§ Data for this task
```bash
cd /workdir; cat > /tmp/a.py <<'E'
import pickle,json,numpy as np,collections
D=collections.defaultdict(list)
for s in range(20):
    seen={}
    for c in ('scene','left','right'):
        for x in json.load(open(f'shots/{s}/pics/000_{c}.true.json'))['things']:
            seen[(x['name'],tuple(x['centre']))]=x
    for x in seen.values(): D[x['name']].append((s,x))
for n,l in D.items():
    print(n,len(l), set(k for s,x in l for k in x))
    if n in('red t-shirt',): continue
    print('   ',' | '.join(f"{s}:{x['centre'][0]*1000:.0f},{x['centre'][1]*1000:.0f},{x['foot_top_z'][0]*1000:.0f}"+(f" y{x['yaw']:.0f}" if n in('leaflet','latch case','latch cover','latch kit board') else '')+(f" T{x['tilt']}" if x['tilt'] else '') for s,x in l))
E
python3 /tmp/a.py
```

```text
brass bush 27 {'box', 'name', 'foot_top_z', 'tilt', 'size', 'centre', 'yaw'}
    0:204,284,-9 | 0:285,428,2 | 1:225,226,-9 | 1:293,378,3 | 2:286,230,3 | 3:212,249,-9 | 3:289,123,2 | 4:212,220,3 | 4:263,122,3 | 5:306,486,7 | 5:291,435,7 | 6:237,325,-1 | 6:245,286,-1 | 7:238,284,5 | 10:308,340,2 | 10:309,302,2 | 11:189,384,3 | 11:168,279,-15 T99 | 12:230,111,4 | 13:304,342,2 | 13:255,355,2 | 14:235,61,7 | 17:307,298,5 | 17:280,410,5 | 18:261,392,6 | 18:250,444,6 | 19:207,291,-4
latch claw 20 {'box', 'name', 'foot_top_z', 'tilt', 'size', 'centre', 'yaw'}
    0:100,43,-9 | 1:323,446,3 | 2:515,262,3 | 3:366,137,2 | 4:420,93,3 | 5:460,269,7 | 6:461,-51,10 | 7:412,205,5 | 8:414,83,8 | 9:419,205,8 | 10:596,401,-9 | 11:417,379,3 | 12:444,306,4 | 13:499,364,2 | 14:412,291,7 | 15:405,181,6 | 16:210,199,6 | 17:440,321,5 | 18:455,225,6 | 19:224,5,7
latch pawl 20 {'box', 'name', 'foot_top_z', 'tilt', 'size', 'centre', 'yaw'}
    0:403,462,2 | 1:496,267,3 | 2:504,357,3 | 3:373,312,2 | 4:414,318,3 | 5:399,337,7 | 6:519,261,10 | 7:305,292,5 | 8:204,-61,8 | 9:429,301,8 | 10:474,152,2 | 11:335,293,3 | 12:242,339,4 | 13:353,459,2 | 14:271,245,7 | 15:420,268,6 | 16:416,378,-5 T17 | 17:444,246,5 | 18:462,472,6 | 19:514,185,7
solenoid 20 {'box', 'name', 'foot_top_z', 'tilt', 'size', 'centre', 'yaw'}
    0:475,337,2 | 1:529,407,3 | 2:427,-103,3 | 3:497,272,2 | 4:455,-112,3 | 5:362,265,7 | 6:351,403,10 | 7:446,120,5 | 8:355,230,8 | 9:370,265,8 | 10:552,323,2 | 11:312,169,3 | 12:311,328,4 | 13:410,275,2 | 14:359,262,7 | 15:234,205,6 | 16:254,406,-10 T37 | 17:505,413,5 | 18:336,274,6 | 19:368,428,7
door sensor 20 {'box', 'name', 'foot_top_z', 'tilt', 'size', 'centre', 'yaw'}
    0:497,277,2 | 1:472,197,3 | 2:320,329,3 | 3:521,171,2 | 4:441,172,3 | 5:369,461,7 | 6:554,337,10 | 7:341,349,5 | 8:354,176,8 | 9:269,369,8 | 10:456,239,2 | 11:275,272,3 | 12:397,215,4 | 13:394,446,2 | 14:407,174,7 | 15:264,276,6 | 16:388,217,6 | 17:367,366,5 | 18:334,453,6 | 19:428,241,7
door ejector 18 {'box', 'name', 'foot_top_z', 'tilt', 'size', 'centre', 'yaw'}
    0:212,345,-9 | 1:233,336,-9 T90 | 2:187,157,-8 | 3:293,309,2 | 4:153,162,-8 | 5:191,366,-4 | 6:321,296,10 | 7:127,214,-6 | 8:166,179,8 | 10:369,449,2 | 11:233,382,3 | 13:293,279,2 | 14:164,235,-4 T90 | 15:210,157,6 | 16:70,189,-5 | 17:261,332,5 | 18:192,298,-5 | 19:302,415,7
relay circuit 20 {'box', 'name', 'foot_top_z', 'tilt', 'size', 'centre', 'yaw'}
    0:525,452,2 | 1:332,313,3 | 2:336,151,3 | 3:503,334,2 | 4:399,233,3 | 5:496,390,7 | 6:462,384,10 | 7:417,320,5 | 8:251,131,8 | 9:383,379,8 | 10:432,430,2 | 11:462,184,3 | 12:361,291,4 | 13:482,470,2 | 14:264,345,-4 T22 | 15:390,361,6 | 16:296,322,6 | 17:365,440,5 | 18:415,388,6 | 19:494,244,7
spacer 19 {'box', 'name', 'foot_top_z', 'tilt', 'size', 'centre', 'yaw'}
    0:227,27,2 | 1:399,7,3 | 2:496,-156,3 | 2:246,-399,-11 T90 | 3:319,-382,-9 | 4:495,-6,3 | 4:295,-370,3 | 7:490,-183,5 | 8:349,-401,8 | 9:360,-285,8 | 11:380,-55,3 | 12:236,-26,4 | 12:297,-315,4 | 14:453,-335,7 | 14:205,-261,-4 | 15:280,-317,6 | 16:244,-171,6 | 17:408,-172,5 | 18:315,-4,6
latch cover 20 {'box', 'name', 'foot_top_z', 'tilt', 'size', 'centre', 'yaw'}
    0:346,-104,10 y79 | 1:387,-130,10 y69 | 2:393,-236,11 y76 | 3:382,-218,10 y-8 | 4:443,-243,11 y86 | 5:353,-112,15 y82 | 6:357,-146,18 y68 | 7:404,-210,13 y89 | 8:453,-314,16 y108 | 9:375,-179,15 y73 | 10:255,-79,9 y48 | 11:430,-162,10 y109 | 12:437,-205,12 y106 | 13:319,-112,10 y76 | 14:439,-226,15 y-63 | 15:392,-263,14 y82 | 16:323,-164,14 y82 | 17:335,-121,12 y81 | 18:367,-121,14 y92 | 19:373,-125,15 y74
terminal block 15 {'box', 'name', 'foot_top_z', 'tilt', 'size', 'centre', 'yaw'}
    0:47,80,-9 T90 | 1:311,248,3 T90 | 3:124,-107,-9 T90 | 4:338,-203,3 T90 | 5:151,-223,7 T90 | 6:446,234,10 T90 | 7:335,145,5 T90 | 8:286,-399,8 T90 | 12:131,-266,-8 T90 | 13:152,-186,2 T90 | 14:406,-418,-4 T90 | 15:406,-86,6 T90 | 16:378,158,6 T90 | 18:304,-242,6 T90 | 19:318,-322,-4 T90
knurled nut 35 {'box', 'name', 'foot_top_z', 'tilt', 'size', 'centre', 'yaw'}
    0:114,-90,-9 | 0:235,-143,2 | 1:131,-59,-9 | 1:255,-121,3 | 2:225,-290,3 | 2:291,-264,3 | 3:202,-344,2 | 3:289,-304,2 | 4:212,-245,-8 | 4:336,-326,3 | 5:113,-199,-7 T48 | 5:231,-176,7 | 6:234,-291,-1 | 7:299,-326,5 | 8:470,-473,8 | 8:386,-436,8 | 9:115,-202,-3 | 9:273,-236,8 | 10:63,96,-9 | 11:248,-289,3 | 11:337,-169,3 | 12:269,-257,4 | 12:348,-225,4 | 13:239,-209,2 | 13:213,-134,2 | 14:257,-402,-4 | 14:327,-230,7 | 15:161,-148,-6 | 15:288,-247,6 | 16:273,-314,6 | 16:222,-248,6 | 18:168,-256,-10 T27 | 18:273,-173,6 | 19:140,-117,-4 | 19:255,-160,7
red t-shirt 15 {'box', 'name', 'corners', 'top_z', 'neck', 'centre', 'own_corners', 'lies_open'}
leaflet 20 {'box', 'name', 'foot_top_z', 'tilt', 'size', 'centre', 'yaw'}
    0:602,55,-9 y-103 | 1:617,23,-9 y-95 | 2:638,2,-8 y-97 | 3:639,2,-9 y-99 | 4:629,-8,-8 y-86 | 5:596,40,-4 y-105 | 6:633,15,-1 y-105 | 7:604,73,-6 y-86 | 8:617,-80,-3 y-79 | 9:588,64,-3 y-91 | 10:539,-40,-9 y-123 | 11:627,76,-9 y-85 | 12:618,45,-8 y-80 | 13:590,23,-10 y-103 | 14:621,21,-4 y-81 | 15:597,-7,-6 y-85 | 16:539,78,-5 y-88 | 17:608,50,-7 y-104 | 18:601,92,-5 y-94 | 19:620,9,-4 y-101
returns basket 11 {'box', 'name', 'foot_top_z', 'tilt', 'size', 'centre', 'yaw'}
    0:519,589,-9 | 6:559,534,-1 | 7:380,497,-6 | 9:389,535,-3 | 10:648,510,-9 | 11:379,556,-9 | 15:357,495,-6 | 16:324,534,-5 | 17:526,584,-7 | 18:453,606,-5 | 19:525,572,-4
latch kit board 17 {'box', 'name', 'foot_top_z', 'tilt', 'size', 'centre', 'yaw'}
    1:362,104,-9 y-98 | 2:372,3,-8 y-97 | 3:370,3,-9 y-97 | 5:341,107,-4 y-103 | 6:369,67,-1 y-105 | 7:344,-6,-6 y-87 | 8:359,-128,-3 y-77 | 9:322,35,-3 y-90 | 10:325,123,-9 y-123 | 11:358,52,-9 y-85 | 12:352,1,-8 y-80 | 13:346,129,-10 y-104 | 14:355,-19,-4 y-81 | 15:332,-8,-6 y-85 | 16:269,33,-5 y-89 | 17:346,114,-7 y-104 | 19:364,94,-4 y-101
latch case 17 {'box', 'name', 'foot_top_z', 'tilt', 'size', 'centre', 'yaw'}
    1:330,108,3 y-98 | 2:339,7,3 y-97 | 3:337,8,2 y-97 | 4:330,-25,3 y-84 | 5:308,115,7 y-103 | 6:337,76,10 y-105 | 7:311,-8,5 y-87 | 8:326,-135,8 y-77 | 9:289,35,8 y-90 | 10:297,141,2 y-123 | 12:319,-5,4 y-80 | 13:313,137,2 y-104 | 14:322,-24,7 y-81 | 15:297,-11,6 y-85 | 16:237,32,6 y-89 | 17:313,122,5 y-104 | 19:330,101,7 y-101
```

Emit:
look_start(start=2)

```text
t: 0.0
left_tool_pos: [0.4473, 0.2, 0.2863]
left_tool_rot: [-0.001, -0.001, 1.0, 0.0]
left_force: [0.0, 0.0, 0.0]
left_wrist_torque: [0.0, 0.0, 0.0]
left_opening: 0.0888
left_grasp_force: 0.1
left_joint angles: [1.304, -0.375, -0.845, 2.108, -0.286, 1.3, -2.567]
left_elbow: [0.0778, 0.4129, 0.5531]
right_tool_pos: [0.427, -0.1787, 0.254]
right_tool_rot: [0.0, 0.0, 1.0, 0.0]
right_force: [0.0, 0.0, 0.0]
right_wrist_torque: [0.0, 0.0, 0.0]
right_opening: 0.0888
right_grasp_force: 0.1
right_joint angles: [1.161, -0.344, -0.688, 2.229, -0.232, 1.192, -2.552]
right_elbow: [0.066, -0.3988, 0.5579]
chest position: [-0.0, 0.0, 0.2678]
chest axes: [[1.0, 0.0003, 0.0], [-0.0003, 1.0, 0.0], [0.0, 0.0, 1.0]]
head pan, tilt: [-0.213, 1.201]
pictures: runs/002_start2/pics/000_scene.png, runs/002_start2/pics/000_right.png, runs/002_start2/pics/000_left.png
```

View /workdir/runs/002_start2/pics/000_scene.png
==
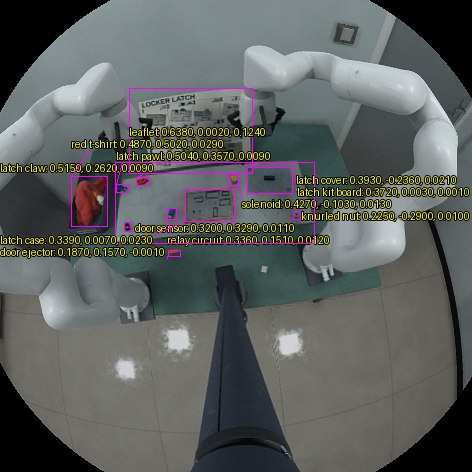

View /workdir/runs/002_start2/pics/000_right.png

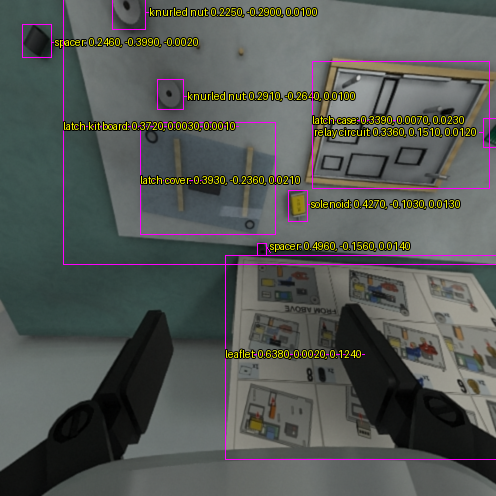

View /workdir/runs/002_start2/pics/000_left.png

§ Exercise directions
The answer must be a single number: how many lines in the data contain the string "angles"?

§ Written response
2